His column includes one particularly interesting nugget. Recounting a recent panel that included WTAE anchor Sally Wiggin, he writes:
Ms. Wiggin commented that the plant closings of the 1980s were so sudden the community was unprepared. "There was no time to fix things. Everyone left; no one came back in." That led to a discussion of Pittsburgh attitudes, as reflected in Steelermania. Did the sudden need to change foster nostalgia and a reluctance to change? Has there been a continued resistance to what is happening in the rest of the world, summarized in the term "globalization"?
There's a narrative nugget worth chewing on. "[T]the plant closings of the 1980s were so sudden the community was unprepared." The plant closings of the 1980s were sudden? They must have been sudden from the "jobs here today, gone tomorrow" point of view, and they had an immediate and dramatic impact on all of the people who lost their jobs. In that sense, individuals were unprepared. But the closing weren't sudden in the context of Pittsburgh's 20th century industrial history. Steel had been on the decline regionally for decades leading up to the 1980s; anyone who was suprised by its actual demise was, in historical terms, either not paying attention, not privy to what was actually happening over the prior decades, or ignoring it.
I should emphasize here that I am not blaming anyone for what happened. What I'm interested in here is the idea (to paraphrase Sally W.) that the region still senses that it woke up one day in the 1980s and the world had changed entirely. True? Let's assume that it is. What are the implications?
In my view, one implication of the "sudden disappearance" theory may be that the region's legendary fatalism and risk-aversion may be less difficult to overcome than is commonly believed. As a non-Pittsburgher, I've tended to assume that the region's nostalgia and resistance to change weren't prompted by the sudden disappearance of industry (pace Wiggin) but by its presence, that is, by the accretion of tradition-laden attitudes over a period of many decades. Local attitudes are so difficult to change because they have such a long pedigree. I've had numerous conversations with friends and colleagues over the last several years that start from the following premise: How do you change the psychology of a city?

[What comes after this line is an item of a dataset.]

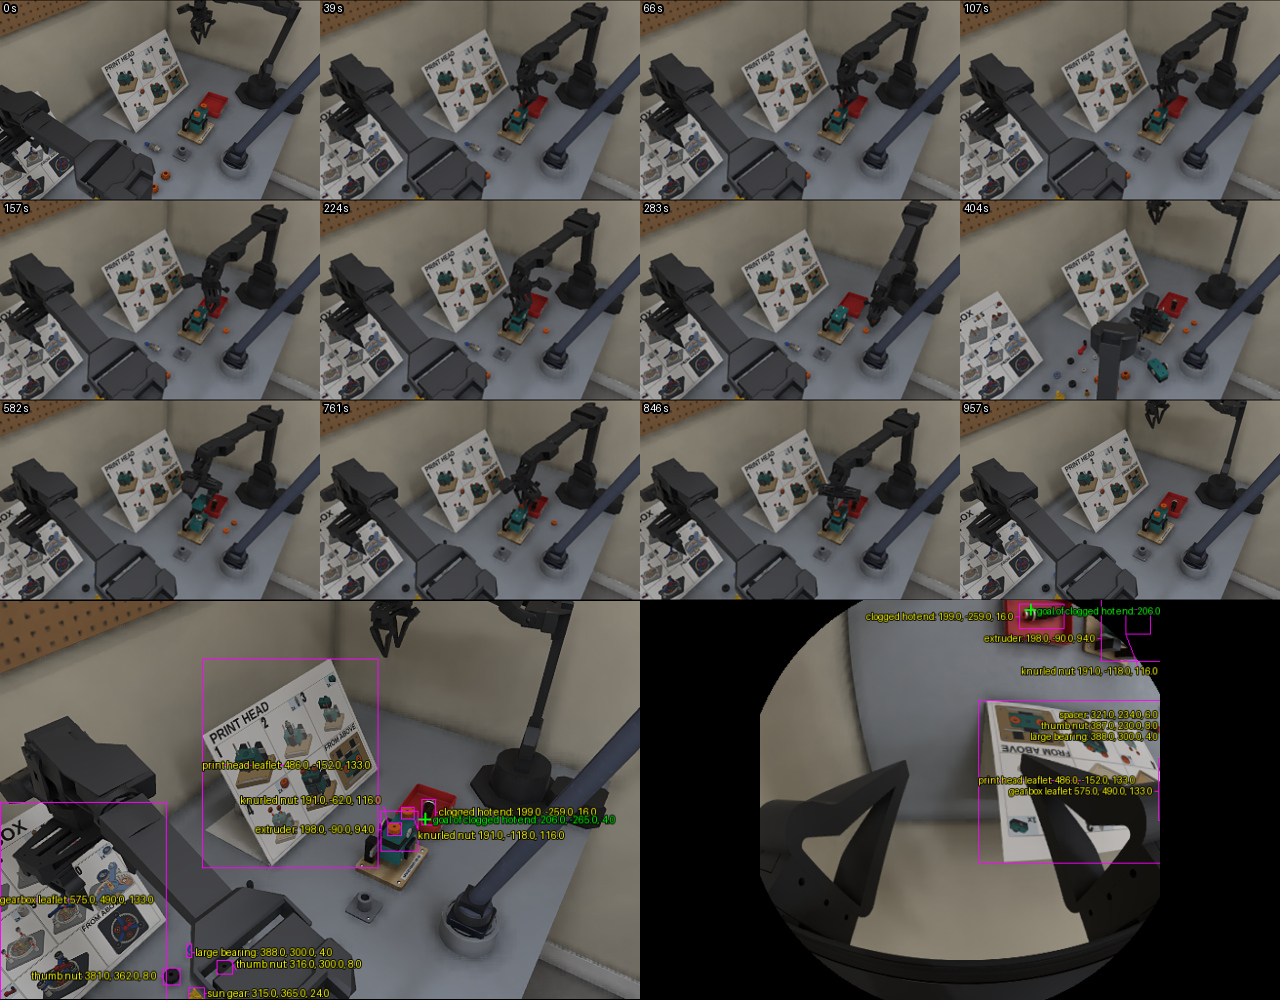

Maybe we've been asking the wrong question; maybe Pittsburgh's fatalism isn't so hard-wired after all. If the narrative arc of the city includes "the world stopped turning circa 1982 [give or take a few years]," then maybe what we have here isn't deeply felt fatalism so much as grieving for a death in the family. And not just any death; to mix metaphors slightly, steel was literally and figuratively the heart of the region. The patriarch and matriarch, if you will, rolled into one.
What Pittsburgh has seen since that time may be less a reluctance to let go of a decades-old psychology and instead more a collective version of Elisabeth Kubler-Ross's stages of grieving: denial, anger, bargaining, depression, and acceptance. I'm not going to speculate on where Pittsburgh now sits in the context of those stages (have fun in the comments!), and I'm not going to claim that I'm the first to draw the analogy that I'm working with (help out in the comments: where has this point been made before?).
Still, if this is the right version of the story, then that may be grounds for optimism. There is no need for collective therapy or for some kind of urban personality transplant. Resistance to change and fatalism aren't part of the city's DNA; they are at least partly responses to a traumatic event. If that's right, then those attitudes may evolve and improve organically; acceptance should arrive eventually, and with acceptance comes opportunity and possibility.